Texto 1 –  Análise do Conto “Pausa” de Moacyr Scliar

        O conto relata a história de Samuel, um jovem rapaz casado com uma mulher aparentemente mal humorada e de companhia desagradável. Todos os domingos Samuel, também chamado de Isidoro, nome que usava como disfarce, era despertado às sete horas da manhã. Se lavava, preparava sanduíches e saia de casa com um pretexto de que iria trabalhar no escritório, mas, a realidade era outra, ele direcionava-se para um hotel pequeno e sujo, onde era atendido pelo porteiro que já o conhecia. Lá passava o dia inteiro dormindo, tentando se refugiar da correria do cotidiano transformando o seu mundo em um mar de sonhos e só após ser despertado por um relógio, retornava para casa, lentamente, observando a paisagem, voltando ao seu mundo real.
A utilização do título “Pausa” pode ser vista tanto como uma possível interrupção na rapidez com que as coisas têm acontecido como também a necessidade de uma reflexão acerca de sua existência e o reflexo dessa postura na sociedade vigente. No decorrer do conto vários caracteres da vida Pós-Moderna vão se apresentando e criando forma através de objetos, atitudes, situações e sentimentos.
O despertador, por exemplo, marca o tempo, a necessidade de cronometrar as atividades a serem realizadas, a fim de, não esquecer e nem se atrasar.
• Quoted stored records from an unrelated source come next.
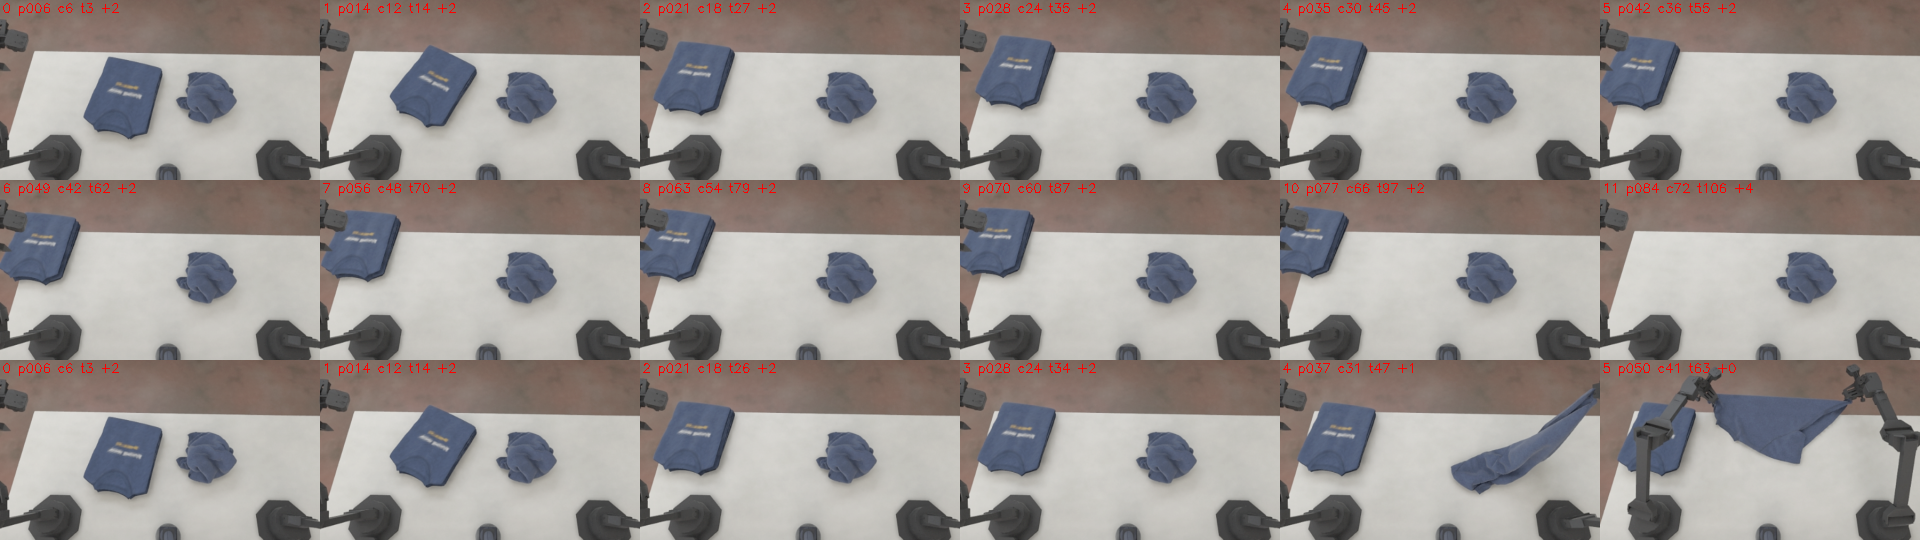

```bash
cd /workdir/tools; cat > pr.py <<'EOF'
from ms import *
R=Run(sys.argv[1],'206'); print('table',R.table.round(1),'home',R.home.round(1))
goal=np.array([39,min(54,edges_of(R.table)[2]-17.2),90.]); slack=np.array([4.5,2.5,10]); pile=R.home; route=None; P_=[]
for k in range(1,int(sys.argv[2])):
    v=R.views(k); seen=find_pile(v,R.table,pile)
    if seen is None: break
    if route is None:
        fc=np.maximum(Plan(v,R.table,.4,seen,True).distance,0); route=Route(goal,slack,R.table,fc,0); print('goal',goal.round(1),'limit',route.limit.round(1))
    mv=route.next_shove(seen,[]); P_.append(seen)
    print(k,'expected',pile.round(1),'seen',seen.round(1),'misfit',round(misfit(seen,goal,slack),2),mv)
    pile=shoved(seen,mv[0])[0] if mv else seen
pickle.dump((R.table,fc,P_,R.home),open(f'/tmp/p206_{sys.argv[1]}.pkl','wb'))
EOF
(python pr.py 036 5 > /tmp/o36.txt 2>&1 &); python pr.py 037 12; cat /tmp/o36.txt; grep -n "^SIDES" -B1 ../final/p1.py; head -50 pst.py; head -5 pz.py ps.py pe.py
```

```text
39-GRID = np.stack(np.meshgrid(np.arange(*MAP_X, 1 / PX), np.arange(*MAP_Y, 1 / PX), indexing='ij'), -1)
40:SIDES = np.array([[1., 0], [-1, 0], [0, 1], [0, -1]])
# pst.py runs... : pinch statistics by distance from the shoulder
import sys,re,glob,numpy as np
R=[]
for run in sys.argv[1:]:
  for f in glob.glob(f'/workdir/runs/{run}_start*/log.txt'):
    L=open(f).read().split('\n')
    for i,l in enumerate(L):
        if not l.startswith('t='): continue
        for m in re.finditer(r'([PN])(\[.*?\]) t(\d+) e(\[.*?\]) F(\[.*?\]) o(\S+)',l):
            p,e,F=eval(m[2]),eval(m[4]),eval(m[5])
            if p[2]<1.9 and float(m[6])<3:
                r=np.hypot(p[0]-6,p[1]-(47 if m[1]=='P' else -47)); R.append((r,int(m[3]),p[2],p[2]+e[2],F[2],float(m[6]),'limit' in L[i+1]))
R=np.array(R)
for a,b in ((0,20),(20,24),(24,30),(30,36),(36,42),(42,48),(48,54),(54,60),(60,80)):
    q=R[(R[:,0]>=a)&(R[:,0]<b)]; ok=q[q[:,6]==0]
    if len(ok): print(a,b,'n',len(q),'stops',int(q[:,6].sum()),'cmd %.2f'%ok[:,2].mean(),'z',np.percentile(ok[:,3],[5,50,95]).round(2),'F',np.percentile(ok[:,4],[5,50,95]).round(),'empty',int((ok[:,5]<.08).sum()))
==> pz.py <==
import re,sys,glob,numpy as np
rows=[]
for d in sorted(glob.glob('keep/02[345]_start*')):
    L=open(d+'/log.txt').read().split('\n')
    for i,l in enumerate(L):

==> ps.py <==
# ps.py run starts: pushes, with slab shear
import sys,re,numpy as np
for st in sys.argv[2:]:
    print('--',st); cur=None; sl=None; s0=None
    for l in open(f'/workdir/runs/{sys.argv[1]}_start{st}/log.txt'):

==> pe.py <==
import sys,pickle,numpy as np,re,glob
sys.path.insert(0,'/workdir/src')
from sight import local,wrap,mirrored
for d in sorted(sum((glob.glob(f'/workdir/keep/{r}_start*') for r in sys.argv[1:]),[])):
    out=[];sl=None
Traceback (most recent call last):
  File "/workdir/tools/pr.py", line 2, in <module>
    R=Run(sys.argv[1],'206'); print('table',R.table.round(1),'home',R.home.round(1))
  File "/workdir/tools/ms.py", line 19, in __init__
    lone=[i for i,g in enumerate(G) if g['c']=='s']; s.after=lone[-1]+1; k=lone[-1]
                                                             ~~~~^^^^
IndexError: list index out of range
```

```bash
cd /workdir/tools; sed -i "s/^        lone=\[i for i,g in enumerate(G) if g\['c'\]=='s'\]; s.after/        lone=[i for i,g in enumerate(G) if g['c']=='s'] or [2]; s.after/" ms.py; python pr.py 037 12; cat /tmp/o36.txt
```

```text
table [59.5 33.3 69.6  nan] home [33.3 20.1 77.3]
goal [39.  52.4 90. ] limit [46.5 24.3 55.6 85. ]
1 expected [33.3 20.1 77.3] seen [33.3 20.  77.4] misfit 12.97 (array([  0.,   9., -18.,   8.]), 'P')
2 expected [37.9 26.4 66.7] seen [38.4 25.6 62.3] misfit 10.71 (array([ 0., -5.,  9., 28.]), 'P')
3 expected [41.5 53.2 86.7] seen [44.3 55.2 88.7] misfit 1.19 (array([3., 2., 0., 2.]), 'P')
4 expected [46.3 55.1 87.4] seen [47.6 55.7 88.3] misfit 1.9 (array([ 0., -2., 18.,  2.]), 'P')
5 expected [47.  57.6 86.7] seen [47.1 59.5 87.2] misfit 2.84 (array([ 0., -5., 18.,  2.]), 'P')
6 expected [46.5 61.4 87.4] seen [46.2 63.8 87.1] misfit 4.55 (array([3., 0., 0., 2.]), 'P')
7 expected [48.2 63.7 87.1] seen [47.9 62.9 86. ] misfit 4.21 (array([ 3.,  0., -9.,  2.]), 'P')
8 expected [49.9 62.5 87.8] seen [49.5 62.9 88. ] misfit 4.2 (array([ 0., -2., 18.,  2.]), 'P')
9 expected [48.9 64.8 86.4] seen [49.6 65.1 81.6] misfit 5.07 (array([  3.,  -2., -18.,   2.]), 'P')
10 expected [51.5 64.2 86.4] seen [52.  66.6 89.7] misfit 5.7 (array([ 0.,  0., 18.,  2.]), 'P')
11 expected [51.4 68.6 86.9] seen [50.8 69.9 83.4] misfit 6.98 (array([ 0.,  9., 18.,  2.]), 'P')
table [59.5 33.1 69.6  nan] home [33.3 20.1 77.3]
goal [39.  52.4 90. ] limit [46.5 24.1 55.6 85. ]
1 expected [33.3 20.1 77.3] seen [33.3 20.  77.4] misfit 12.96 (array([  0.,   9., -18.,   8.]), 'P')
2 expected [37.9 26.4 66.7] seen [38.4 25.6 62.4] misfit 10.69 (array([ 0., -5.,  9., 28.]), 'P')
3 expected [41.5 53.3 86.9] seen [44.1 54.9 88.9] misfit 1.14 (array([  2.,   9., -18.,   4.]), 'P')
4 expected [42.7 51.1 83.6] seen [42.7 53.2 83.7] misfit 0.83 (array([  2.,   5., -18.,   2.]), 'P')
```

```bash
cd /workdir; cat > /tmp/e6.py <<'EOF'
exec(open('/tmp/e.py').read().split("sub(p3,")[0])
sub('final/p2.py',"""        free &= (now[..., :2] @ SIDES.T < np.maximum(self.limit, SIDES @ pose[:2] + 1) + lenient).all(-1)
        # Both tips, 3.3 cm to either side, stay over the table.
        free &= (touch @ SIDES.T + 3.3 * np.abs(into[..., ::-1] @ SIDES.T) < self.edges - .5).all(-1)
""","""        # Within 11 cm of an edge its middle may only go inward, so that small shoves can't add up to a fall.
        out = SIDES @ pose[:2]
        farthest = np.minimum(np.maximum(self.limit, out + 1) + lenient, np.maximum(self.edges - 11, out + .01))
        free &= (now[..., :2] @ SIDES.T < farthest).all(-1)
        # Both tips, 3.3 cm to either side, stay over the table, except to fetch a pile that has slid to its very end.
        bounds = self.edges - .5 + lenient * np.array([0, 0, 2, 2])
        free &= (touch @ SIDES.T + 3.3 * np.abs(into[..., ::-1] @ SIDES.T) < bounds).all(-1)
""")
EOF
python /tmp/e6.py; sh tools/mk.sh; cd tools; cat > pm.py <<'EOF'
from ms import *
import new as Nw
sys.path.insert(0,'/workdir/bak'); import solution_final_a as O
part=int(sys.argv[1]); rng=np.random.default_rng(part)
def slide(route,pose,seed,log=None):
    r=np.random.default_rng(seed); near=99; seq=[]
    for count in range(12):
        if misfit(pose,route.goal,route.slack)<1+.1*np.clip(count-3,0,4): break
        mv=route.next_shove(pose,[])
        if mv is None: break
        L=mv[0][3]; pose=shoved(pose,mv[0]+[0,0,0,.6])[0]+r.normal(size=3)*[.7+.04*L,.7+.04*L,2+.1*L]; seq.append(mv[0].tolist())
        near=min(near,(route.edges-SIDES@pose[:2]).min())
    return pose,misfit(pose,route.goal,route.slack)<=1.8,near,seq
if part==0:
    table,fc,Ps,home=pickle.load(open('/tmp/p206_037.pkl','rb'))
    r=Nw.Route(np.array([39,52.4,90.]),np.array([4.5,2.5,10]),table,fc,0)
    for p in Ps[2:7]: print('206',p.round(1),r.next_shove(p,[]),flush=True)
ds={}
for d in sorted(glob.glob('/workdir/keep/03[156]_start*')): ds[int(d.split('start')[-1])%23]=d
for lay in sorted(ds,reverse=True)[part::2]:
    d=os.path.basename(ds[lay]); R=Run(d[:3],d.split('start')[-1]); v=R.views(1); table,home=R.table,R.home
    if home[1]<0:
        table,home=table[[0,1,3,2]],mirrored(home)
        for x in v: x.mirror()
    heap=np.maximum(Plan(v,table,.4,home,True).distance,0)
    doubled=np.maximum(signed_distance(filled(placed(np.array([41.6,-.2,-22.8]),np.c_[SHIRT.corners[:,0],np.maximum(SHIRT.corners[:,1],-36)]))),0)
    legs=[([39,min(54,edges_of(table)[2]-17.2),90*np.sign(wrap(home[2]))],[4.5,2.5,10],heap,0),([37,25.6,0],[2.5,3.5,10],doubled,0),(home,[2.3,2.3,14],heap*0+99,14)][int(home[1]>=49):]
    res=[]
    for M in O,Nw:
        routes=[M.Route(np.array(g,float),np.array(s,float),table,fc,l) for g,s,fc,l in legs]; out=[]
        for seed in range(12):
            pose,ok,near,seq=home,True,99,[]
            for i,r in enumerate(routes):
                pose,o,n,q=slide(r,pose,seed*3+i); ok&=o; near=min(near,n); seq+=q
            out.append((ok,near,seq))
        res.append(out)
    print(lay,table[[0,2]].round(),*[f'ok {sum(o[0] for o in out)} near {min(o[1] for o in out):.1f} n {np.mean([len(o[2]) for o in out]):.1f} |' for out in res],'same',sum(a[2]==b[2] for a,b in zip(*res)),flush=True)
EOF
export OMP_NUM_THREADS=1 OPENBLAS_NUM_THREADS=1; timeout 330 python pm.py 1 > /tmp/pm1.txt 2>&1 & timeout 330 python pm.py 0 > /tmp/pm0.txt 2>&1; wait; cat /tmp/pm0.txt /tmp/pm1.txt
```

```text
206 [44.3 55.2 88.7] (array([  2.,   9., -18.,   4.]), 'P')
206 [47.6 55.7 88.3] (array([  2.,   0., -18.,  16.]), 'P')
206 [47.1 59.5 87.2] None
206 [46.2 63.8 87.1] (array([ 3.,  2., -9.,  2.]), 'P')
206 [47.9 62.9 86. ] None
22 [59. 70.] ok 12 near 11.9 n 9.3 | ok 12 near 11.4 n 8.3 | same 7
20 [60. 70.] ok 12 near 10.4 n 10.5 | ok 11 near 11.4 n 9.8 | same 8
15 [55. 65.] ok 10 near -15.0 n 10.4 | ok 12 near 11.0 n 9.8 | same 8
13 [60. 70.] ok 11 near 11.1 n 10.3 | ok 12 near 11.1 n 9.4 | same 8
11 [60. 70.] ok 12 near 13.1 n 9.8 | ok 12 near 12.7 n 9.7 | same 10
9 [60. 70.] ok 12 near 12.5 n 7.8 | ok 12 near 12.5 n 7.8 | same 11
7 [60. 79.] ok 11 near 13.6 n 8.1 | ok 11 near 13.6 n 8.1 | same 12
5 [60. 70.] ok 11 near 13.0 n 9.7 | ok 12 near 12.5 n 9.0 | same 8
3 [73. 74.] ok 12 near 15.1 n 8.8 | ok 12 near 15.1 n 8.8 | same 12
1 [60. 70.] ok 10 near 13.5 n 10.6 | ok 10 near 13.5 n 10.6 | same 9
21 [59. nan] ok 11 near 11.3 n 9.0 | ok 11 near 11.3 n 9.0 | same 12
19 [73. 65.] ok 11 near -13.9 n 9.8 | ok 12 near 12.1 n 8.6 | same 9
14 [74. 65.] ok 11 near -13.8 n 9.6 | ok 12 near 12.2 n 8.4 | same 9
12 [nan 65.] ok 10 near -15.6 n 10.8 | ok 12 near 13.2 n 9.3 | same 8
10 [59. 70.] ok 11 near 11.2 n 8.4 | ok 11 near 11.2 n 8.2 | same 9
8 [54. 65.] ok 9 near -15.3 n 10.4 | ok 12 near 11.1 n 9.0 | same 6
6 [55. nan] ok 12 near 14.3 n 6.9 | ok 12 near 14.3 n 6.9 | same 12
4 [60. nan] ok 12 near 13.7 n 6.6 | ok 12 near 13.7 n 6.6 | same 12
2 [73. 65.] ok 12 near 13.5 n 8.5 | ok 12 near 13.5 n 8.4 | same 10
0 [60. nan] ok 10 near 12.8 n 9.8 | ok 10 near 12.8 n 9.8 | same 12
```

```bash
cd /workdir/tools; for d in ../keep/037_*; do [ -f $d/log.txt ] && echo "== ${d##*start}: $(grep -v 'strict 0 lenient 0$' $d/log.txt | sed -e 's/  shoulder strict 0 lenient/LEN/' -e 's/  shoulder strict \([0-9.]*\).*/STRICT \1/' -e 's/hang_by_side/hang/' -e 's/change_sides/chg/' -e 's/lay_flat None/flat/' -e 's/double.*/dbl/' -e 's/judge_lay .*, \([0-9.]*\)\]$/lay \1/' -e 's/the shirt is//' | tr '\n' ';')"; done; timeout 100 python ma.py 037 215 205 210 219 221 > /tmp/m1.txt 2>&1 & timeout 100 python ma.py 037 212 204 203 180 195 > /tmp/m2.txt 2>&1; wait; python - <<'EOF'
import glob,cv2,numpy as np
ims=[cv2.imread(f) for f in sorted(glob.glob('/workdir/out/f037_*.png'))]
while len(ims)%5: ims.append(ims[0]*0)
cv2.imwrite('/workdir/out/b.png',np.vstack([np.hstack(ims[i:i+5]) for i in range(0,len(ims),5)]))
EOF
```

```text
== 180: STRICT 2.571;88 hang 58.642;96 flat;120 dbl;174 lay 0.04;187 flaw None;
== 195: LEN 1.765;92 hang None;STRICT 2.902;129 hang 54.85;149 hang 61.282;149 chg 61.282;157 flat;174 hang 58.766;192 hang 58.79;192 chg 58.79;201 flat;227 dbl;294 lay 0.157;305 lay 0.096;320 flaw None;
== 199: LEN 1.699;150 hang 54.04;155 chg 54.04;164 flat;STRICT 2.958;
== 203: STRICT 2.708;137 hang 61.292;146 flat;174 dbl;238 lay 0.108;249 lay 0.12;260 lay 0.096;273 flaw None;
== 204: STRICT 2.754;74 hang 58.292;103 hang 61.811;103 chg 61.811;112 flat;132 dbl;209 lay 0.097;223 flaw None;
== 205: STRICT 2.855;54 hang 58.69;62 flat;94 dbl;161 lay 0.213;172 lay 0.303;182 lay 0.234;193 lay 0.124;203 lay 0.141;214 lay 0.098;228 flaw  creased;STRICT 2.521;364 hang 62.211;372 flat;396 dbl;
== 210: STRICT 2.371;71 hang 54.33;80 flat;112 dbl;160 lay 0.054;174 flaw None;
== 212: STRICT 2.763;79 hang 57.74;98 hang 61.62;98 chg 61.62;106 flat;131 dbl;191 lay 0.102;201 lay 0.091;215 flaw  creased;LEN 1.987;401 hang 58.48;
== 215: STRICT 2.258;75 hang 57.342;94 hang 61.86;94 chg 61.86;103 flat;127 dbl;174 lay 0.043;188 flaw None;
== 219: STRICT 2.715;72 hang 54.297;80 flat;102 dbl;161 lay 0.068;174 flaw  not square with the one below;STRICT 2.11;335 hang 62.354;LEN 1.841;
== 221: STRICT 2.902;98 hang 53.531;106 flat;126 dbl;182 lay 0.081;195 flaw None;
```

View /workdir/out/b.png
Para essa narrativa, este é um objeto de extrema necessidade, pois, Samuel ao ouvi-lo tocar salta da cama e começa a rotina do dia, sendo uma de suas atividades preparar sanduíches, comida de fácil e rápido preparo que marca o processo de industrialização cada vez mais propício a atender a necessidade das pessoas e também seu consequente lucro.
Através do trecho: “Muito trabalho. Não há tempo. Levo um lanche” é possível perceber como a velocidade tem invadido e tornado mecânico o cotidiano das pessoas tanto pelo significado que elas apresentam quanto pelo uso de frases curtas.
O autor também deixa transparecer a sua voz no desenrolar dos acontecimentos com a expressão “dormir”. A personificação também é marca registrada em alguns momentos: “cidade começava a mover-se, automóveis buzinando, noite caia” etc.
Ao fazer a leitura deste conto a nossa curiosidade é aguçada, pois, apesar de, apresentar aparentemente uma interpretação fácil ele nos proporciona caminhar pelas variadas vertentes que nos são apresentadas ao estudarmos o modernismo.
O texto também apresenta a fuga do personagem Samuel, na tentativa se refugiar do stress do dia-a-dia, ao construir uma outra rotina que é praticada aos domingos. No entanto, por mais que ele se isole do mundo “real”, os seus hábitos são característicos da correria do cotidiano, não tem tempo para conversar com o porteiro, as mãos são limpas no próprio guardanapo e não lavadas, enfim, a personagem muda as características de sua rotina, mas, o aspecto da intensa velocidade que o rodeia é a mesma, a vida social está presente em cada instante, pois como ressalta Fábio Lucas a sociedade condiciona o homem e mesmo que se tente fugir dela é inútil.
            Outro aspecto relevante a ser observado é a angústia de Samuel durante o sono, pois, mesmo depois de toda uma preparação para o tão esperado descanso, ele continua agitado, sonhando com brigas, agitações, correrias. Alguns dos seus sonhos tinham certa relação com a natureza, talvez por ser o seu desejo não realizado por falta de tempo.
A figura da esposa de Samuel é apresentada no conto com alguns aspectos que nos leva a entender que há uma espécie de rejeição por parte do esposo. Samuel ao se levantar evita fazer barulho para que ela não perceba que irá sair novamente, prefere comer sanduíches a vir almoçar em casa, o diálogo entre o casal é muito curto e antes que ela fale muito, ele pega o chapéu e sai. 
Esta suposta rejeição também pode ser identificada no texto, num primeiro momento a mulher aparece bocejando, em seguida ela o interroga com um azedume na voz que pode ser identificada de duas formas, ou ela está acordando naquele exato momento, ou estar de mau humor e cansada, e por fim, ela aparece coçando a axila esquerda, comportamentos estes que leva a um  suposto desmazelo, que também pode ser motivo para o desprezo do marido.
Contudo, durante toda a narrativa, a presença de objetos identificadores do tempo é constante, e isso, nos faz refletir que cada momento é cronometrado, que a história é formada em torno de um círculo, de uma rotina, que por mais que a personagem tente construir outro mundo, fugir daquela situação, que até mude o seu nome, ela sempre estará presa a determinados padrões e comportamentos que já estão inseridos na cultura do homem moderno.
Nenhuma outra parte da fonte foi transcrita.